4 formas de tratar con clientes descontentos

No hay nada peor que te llegue un correo electrónico de un cliente molesto. Mirar el celular y ya leer el preview de ese cliente que está descontento ¡nada hace que nuestro corazón lata más fuerte y venga esa sensación de angustia! 

Con el tiempo, nos vamos a dar cuenta de que no todos los clientes van a estar 100% felices durante nuestra relación profesional, pero afortunadamente podemos navegar estos tiempos con un plan estudiado de emergencia.

1. Escuchar y descifrar a tu cliente.

Permitirles hablar tranquilamente sobre sus preocupaciones mientras vos realmente los escuchas. Tratá de hacer preguntas que te ayuden a comprender mejor su perspectiva. En lugar de usar este tiempo para estar a la defensiva, adoptá la mentalidad de comprender cómo la expectativa de tu cliente ha salido mal en este caso. ¿Tu cliente está molesto por algo que podes arreglar rápidamente, como la comunicación, o es algo más grande, como que el producto final no es lo que esperaba? Reducí la preocupación a algo que tenga una solución viable.

2. No lo tomes como algo personal.

En el mundo profesional, es fácil tomarse las cosas personalmente, pero al final del día, son solo negocios. Tu cliente está molesto porque siente que no está obteniendo el valor por el que ha pagado, pero su mente está más orientada hacia la inversión financiera que hizo a más que a vos personalmente. Ayudalos a comprender el valor de tus servicios y dónde aportaste valor más allá de lo que realmente pagó. Si él cree que no ha realizado realmente las tareas que te pidió, considerá la posibilidad de emitir un reembolso -aunque sea parcial- a tu cliente. Esta puede ser una solución fácil para un cliente insatisfecho que busca una solución física al problema.

3. Buscá una solución que los haga felices a ambos.

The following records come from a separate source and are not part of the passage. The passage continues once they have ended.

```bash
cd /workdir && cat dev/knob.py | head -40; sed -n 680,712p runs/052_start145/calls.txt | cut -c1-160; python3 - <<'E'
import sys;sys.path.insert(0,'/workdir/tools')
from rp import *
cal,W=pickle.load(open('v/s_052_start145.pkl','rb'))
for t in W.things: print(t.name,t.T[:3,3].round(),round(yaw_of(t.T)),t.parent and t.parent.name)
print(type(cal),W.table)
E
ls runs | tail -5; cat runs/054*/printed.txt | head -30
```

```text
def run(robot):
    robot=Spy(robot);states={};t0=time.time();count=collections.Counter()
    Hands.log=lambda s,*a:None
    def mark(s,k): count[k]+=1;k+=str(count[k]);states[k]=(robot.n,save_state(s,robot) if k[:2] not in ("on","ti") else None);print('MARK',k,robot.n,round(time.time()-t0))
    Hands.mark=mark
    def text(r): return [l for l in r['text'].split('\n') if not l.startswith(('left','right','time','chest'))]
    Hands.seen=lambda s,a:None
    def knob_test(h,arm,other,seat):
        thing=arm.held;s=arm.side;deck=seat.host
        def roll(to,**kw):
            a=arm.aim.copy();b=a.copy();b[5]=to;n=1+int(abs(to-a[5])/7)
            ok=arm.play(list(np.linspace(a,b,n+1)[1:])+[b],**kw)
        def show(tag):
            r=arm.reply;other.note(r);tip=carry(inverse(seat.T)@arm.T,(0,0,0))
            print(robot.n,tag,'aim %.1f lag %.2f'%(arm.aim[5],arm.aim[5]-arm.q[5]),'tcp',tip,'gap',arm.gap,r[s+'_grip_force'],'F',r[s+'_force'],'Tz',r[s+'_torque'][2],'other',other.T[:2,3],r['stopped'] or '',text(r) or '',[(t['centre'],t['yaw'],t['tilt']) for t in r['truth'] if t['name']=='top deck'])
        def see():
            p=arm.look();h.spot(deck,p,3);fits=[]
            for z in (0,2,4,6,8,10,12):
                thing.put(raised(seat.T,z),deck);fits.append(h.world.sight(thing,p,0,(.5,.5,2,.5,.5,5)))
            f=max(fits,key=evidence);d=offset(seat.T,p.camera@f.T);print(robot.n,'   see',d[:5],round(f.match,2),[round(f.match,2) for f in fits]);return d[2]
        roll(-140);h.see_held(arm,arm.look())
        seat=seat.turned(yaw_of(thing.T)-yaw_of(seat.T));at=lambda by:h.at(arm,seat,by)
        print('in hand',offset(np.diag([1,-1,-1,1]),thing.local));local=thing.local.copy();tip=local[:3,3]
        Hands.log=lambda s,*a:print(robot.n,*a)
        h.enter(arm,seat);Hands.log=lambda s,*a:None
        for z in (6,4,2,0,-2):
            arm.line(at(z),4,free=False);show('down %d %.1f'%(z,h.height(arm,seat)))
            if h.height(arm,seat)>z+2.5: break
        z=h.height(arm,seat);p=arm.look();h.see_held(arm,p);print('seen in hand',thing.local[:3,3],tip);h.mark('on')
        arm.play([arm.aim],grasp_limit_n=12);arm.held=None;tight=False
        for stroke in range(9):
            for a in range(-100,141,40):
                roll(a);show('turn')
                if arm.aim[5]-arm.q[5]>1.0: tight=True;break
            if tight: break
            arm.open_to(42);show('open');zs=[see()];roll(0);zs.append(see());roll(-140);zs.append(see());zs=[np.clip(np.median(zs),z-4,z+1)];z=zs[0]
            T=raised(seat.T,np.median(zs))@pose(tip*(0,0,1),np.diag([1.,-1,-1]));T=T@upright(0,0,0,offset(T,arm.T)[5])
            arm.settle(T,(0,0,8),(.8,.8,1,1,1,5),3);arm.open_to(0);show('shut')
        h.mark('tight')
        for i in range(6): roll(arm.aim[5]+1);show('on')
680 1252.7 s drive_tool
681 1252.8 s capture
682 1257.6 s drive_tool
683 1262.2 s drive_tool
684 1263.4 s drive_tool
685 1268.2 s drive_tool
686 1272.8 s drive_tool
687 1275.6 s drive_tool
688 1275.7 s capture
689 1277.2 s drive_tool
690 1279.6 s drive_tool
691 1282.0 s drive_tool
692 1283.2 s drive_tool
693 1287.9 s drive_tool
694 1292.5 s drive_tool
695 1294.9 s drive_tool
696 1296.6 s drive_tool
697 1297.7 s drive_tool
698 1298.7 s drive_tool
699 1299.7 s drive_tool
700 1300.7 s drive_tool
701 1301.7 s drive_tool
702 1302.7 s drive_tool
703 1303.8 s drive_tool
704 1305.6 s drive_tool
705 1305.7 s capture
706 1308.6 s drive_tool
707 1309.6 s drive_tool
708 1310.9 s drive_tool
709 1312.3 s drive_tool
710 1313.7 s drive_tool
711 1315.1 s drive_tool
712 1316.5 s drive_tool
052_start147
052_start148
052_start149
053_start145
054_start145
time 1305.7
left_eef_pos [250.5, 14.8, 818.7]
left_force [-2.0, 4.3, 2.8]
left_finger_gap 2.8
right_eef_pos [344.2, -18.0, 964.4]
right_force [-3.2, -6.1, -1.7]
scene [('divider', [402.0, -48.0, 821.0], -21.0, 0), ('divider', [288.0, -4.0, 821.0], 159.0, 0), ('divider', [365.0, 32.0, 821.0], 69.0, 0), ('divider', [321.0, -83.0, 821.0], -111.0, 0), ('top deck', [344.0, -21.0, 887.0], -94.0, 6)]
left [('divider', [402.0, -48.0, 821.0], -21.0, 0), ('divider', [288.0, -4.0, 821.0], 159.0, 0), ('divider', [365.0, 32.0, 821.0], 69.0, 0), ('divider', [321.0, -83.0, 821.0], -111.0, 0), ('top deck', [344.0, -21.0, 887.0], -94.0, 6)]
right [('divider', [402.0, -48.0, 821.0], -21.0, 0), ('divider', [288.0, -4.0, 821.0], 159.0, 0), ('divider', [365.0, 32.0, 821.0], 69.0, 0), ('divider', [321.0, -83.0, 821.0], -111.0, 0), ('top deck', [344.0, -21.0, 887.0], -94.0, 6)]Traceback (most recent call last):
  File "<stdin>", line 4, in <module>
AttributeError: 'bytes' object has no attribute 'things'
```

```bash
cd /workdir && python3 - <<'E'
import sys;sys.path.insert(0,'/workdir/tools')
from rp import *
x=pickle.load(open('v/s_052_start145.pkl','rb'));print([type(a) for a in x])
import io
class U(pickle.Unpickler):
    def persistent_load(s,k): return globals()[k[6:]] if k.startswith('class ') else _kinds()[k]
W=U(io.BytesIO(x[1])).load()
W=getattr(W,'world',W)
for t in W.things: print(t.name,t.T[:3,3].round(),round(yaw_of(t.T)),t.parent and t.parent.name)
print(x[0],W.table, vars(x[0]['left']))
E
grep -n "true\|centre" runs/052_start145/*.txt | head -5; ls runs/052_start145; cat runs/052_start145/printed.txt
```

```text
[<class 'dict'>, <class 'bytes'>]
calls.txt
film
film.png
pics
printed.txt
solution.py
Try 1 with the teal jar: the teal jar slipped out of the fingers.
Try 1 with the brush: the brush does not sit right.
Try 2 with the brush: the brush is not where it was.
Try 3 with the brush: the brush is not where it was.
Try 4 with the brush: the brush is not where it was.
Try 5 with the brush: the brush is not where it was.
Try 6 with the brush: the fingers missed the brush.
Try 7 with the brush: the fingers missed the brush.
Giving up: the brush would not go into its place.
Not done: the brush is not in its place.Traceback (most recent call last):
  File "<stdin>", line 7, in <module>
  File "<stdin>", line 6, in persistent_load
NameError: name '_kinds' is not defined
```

Preguntales qué creen que sería justo y escuchá lo que tienen para decir. Pensá en cómo se siente acerca de tu oferta. Si la solución que sugerís no le parece justa, respondé con algo que creas que satisfará las preocupaciones de ambos. Es importante asegurarse de que tu cliente esté satisfecho con el resultado que vos decidas porque el objetivo es, en última instancia, sacarlo de su mentalidad infeliz.

4. Crecer a partir de esto.

¿Podrías haber evitado potencialmente que esto sucediera? Si bien es difícil complacer a algunos clientes, intentar usar esto como un aprendizaje sobre cómo se puede aumentar la comunicación o los flujos de trabajo con tus clientes. Si esto es algo que se puede prevenir en el futuro, hagamos lo que podamos para mantenernos pro activos y mantener satisfechos a nuestros clientes.

La próxima vez que reciba un correo electrónico angustiante de alguien que no está muy contento con tu trabajo, no te asustes. Nos pasa a todos y no significa que no seas un buen profesional. Con una buena comunicación y una actitud positiva, esto se puede revertir y convertir en una historia de éxito.